Indonesia likely to terminate gas exports

And I was about to get ready to bug out and run. Indonesia supplies much of the natural gas that keeps Singapore, the air-conditioned nation, humming along, you see. Fortunately, they are talking about LPG instead of NG - this time.

peakoil.com -> thejakartapost.com :

In line with the government's plan to optimize gas utilization at home, a minister says he is considering the gradual halting of liquefied petroleum gas (LPG) exports. Energy and Mineral Resources Minister Purnomo Yusgiantoro told reporters that the halting of exports would likely be needed to meet a surge in demand at home as the government pressed ahead with its plan to replace the domestic use of kerosene with LPG starting in 2007 in a bid to reduce the cost of the kerosene subsidy. He said that current demand in Jakarta was about 600 million kilograms of LPG per year, of which only 200 million kilograms could be met from domestic sources. "We will make up the difference by halting exports," he said.
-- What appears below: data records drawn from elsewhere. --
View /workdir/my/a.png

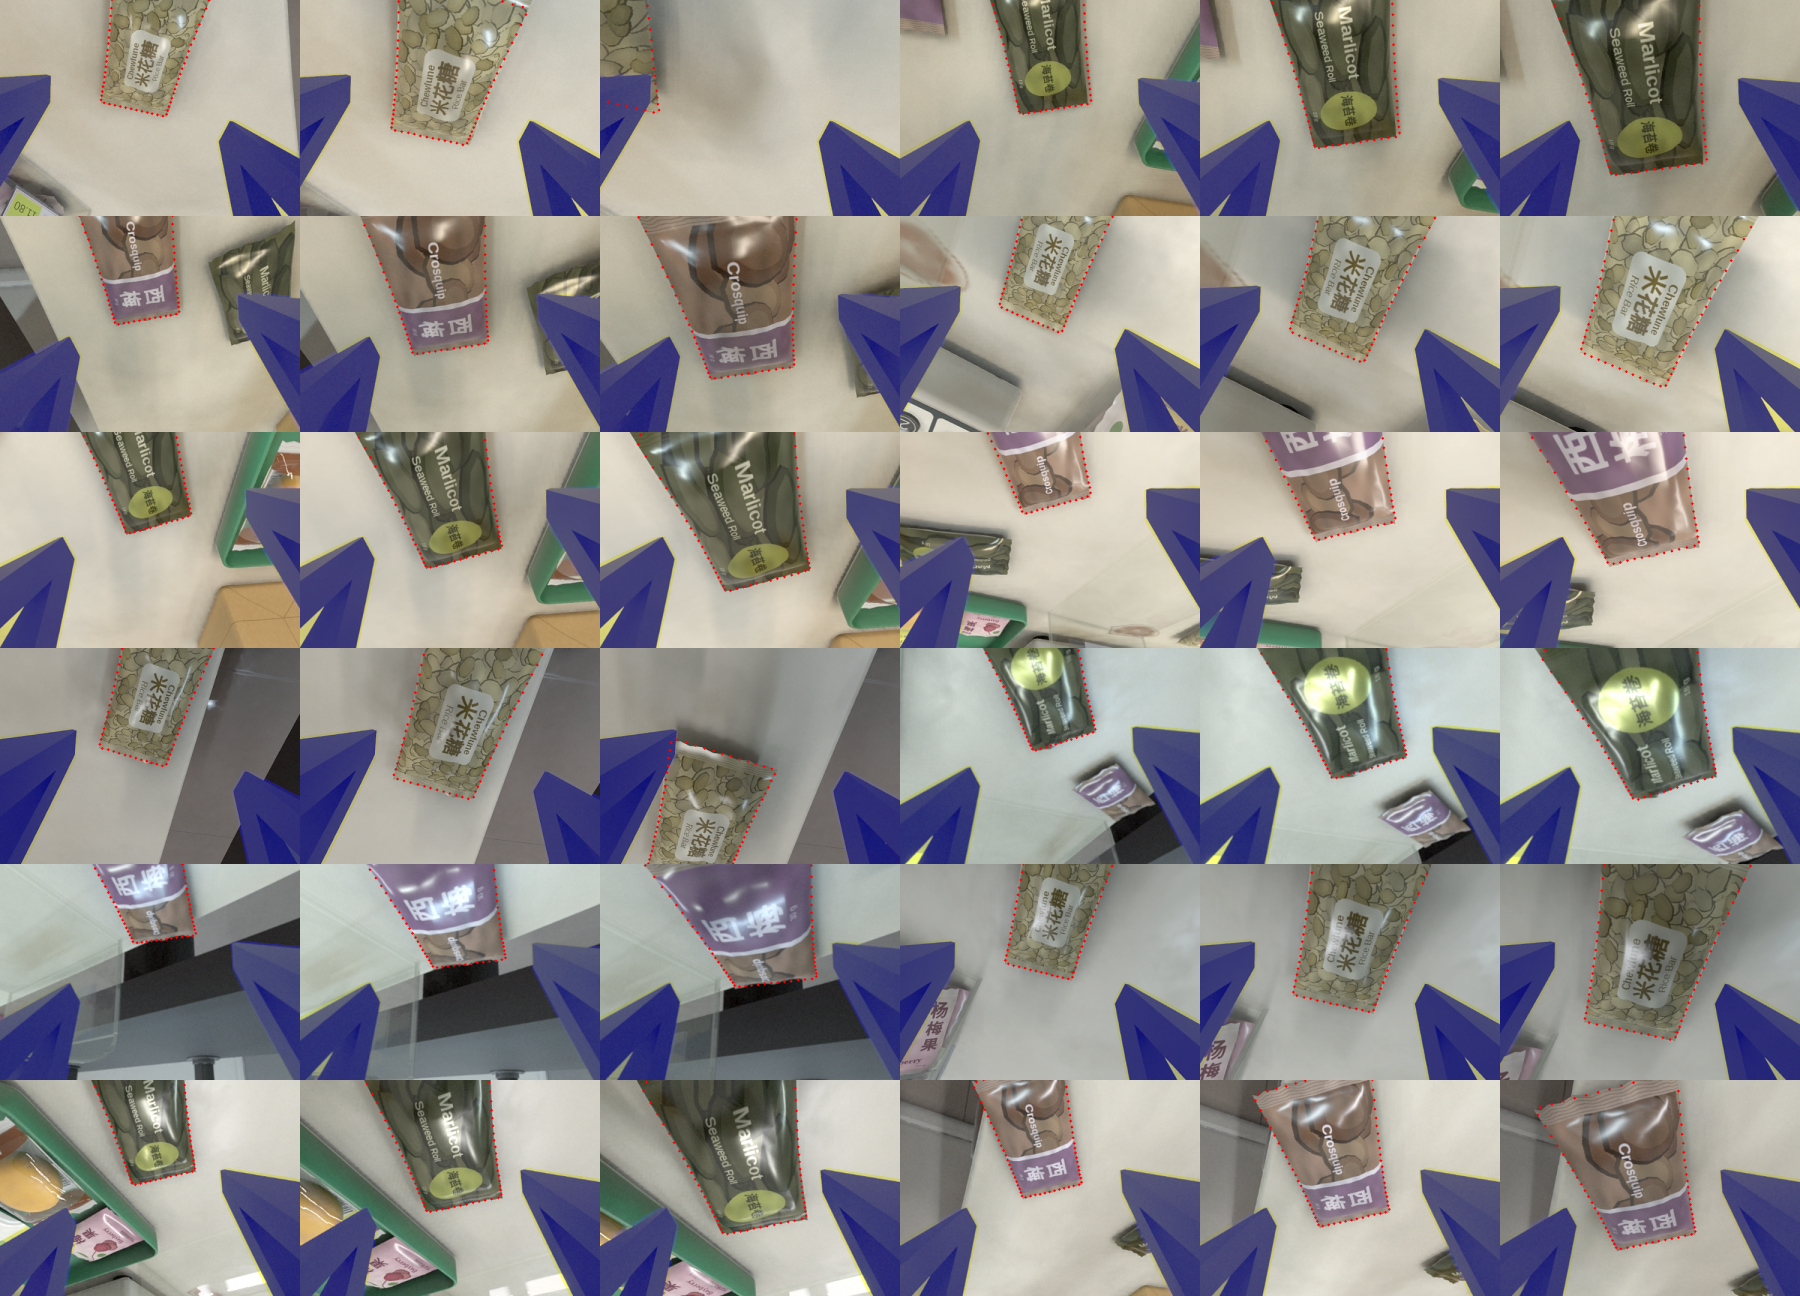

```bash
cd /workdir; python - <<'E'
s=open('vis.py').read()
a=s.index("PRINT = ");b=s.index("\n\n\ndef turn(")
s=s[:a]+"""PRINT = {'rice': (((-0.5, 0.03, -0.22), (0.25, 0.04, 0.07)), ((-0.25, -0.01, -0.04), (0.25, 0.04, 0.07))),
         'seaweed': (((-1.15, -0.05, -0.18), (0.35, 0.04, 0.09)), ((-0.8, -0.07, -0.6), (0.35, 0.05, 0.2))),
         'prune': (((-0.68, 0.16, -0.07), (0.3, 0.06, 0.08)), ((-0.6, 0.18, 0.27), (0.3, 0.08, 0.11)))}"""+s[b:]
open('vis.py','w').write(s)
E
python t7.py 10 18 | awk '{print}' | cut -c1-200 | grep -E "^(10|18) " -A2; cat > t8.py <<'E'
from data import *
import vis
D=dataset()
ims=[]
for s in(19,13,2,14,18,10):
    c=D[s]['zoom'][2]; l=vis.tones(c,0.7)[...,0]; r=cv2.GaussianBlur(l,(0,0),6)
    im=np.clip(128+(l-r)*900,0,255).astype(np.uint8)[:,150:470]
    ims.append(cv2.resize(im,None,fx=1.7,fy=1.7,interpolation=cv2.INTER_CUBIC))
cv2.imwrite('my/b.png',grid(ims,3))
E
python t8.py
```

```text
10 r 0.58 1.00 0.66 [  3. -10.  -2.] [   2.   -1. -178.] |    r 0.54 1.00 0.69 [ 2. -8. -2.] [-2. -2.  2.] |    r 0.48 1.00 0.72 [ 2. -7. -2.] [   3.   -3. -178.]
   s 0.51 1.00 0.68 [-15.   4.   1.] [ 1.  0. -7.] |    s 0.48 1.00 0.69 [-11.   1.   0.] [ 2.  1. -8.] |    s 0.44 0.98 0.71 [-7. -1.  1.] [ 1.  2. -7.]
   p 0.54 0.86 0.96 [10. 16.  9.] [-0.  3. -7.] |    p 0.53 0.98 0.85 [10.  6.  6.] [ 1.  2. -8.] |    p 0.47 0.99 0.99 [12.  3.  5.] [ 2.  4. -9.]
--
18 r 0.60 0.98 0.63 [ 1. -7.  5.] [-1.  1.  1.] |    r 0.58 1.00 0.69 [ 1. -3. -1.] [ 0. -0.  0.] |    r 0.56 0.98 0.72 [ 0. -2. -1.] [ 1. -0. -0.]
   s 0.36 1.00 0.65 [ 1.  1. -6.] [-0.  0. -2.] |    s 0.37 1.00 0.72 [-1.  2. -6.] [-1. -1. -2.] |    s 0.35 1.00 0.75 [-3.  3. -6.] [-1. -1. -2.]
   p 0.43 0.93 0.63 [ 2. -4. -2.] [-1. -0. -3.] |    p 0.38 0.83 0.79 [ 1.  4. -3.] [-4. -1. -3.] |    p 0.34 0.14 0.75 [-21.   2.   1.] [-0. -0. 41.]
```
The proposal to halt LPG exports has been on the cards since the government recently announced its long-term policy of reducing liquefied natural gas (LNG) exports to anticipate a possible oil crisis resulting from growing demand and soaring global oil prices. In March, President Susilo Bambang Yudhoyono said that LNG export contracts expiring in 2009 would not be renewed. "To secure our energy supplies in the future, we need to reallocate energy resources, especially in cases where the contracts have expired, to meet domestic demand," Purnomo said.

Indonesia has about 178 trillion cubic feet of proven and potential gas reserves, equivalent to about 1.4 percent of total world natural gas reserves, according to the Oil and Gas Directorate General. About 55 percent of total production was exported in 2005.

- But this is getting serious. In between soaring demand and looming peak production, the Indonesian government is starting to do what I thought earlier might be the obvious thing to do - that is, to cut down on exports and reserve its fossil fuels for its own domestic use. Will they decide that their own pressing need for fuel outweighs the paper dollars we pay them?

Meanwhile, many oblivious Singaporean residents talk about leaving their air-cons turned on 24/7. Visiting some homes here and there, I notice the trend towards huge, energy-guzzling refrigerators - SUV's in the kitchen, if you will.

I do hope gov.sg has some kind of a Plan B. Otherwise, I will be forced to do, what I think, on a personal level, will be the obvious thing to do. I have stuck around so far. I have even gone voting. But I am watching - and wondering. There may be a trigger event - or there may not be. We'll see.